Cuando era chico mi padre dice aún hoy que me asustaba de la Luna. Bueno, la desaparición del Sol por poniente, por el camino que lleva a Córdoba, era lo que realmente me inquietaba. Ese antiquísimo pavor del hombre se hacía en mí claramente notorio. Era verano y la Luna comenzaba a salir redonda, blanca y gris, que junto al negro del cielo, son los colores de las opiniones de los hombres. Su luz incidía en el cerro, ese montículo impertérrito que ha seguido en mi imaginario hasta llegar a hoy, estación tras estación, siendo vid, garbanzo, trigo y barbecho, siendo actualmente olivo coronado por crímenes contra el uso correcto del territorio. La noche que venía acompañada de marcianos, brujas, gnomos y cantamoras. Mis temores y fantasías miedicas venían de aquí y allá, de lo comúnmente conocido y de procesos rutinarios de la tradición oral.

Como escalofriantes relatos de mi prima Mari Carmen, que venía de Barcelona y que nos llenaba nuestras pequeñas y blandas cabezas infantiles de pájaros e historias escalofriantes. Afirmaba que había un mundo oculto e invisible que nos rodeaba, en donde había seres entre nosotros y los espíritus. Ahora sé que se llama el Reino Intermedio. Es el mundo de las hadas. La casa de campo donde, recluidos voluntariamente, pasábamos el estío, estaba antaño llena de socavones. Al estar construida al lado del río en invierno se inundaba; eso, unido a la excavación de los bichitos, atiborraba la fértil tierra gris de agujeros, rendijas y madrigueras, en forma de pequeños túneles. Para nosotros eran las entradas a ese lugar intangible y maravilloso. Yo hubiera jurado que la entrada principal estaba a un lado de la puerta del chalet. Había un agujero, pero no había hormigas. Además había unos cristales -enormes- de colores rosáceos y lechosos. Lo que mi mente hoy tipifica como yeso corriente y moliente, de dureza uno en la escala de Mohs, era por entonces como un talismán surgido de las profundidades de la Tierra para avisar que había presencias extrañas cerca.  En este mundo oculto de seres mágicos y etéreos no sólo existían las hadas.

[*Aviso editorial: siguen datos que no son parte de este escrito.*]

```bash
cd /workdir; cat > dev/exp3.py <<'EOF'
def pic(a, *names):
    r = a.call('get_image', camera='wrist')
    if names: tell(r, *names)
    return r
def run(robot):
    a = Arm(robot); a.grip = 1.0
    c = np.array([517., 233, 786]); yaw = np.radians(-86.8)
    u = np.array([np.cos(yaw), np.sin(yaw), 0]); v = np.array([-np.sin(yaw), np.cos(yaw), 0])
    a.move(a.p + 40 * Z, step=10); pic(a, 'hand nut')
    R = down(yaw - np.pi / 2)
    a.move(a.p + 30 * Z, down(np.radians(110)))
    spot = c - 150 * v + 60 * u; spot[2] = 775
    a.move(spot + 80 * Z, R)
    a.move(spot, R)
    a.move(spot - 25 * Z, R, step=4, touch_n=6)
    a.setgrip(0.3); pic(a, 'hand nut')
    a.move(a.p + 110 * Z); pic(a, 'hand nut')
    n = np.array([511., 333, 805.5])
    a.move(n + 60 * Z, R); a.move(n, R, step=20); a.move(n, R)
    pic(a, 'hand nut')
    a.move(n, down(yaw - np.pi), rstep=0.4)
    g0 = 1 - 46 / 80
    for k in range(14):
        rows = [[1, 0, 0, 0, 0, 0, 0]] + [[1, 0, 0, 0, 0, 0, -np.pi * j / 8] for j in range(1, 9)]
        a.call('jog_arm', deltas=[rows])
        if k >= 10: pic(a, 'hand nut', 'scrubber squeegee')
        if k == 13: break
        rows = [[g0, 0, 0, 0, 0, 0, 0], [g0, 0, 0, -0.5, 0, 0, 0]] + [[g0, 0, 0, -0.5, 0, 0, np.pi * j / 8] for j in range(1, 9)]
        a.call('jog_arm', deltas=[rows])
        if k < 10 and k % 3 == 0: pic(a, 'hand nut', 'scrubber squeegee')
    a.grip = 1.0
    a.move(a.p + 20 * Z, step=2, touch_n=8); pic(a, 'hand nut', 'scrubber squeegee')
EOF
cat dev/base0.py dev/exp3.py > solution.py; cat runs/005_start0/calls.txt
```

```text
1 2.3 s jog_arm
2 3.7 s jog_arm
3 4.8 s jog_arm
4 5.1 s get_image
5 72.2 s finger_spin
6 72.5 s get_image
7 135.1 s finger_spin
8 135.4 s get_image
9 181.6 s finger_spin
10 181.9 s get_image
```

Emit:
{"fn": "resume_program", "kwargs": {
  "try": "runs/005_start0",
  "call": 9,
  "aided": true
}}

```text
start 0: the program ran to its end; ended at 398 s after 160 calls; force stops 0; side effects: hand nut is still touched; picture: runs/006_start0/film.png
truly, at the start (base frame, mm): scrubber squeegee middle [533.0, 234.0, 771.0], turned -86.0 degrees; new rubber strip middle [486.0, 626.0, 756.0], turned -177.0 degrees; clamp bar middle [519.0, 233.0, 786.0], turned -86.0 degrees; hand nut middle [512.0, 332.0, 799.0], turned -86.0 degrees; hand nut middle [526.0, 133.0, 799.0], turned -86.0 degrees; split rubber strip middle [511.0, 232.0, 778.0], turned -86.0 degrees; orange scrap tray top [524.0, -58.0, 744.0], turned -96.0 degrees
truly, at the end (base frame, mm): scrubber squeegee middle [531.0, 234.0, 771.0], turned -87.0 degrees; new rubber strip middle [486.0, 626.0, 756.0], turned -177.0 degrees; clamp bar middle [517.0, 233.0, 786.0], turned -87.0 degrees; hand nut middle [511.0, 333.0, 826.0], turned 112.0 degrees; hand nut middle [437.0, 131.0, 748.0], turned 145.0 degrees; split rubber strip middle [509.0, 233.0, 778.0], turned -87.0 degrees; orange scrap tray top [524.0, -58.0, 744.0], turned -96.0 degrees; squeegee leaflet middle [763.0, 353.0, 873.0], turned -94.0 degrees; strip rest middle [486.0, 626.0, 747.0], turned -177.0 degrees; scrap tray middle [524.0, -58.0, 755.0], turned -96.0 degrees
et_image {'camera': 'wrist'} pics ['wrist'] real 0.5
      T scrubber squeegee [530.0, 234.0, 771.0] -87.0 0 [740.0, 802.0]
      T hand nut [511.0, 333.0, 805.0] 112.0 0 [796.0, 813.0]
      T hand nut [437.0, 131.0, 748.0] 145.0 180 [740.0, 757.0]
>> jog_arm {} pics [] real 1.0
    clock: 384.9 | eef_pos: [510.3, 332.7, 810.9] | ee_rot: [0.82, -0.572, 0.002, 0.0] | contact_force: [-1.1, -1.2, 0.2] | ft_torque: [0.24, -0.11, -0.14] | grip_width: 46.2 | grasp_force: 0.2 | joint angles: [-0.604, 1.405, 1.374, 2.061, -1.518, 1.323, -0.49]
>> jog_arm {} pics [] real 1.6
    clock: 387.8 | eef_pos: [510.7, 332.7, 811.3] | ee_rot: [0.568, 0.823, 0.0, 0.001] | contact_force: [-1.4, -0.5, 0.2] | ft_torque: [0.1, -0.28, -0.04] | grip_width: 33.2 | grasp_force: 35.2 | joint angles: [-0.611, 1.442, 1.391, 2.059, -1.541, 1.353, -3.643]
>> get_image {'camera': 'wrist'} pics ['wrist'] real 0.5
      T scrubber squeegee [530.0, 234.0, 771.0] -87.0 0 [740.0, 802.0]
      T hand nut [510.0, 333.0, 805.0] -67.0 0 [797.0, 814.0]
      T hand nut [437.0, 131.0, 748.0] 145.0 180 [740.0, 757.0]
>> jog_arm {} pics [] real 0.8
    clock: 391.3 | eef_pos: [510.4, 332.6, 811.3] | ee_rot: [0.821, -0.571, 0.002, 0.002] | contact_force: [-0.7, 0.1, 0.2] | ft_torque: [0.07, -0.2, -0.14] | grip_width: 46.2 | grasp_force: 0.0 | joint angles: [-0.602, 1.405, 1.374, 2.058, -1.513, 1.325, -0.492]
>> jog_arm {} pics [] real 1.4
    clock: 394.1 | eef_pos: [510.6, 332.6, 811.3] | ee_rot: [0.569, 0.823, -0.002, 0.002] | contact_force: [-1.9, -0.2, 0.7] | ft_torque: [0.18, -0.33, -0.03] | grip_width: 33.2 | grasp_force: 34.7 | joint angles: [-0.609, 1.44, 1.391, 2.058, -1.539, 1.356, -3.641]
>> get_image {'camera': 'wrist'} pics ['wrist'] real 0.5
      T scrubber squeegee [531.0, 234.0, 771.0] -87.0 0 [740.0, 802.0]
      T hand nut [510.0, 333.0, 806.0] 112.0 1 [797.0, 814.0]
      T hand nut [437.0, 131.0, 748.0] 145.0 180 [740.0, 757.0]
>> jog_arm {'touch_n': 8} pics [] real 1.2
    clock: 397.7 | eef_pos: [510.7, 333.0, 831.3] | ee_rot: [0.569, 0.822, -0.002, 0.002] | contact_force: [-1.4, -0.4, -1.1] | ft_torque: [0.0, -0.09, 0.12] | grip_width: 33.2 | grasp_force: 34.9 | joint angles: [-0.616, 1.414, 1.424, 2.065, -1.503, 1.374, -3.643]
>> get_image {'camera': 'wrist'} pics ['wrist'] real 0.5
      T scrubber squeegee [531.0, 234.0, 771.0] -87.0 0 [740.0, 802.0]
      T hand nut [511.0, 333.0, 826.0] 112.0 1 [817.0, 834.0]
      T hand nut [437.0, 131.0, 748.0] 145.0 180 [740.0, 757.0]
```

Mi primo Gaspar y yo afirmábamos que veíamos gnomos. Era una de esas cosas dichas con tal convicción que sólo se puede estar en lo cierto o estar loco. Los escépticos primos mayores no nos creían. Era obviamente un invento infantil que aportaba a nuestras vidas un halo mágico, rodeados de seminaturaleza; pero interrogados por separado, y viendo que no convencíamos demasiado en el tercer grado del Reino Intermedio, como en todo tiempo y lugar para explicar lo invisible, echábamos mano a la fe. Cada uno lo ve como quiere, pero tienes que creer, sino no ves nada. La cruda realidad es que nunca vimos nada; bueno, nada exactamente no, yo una vez, entre en el duermevela posterior a la vigilia, vi algo raro en la ventana. Una sombra de un hombrecillo rechoncho sentado en la pared que fumaba en pipa. La imaginación, como vengo repitiendo, es poderosa.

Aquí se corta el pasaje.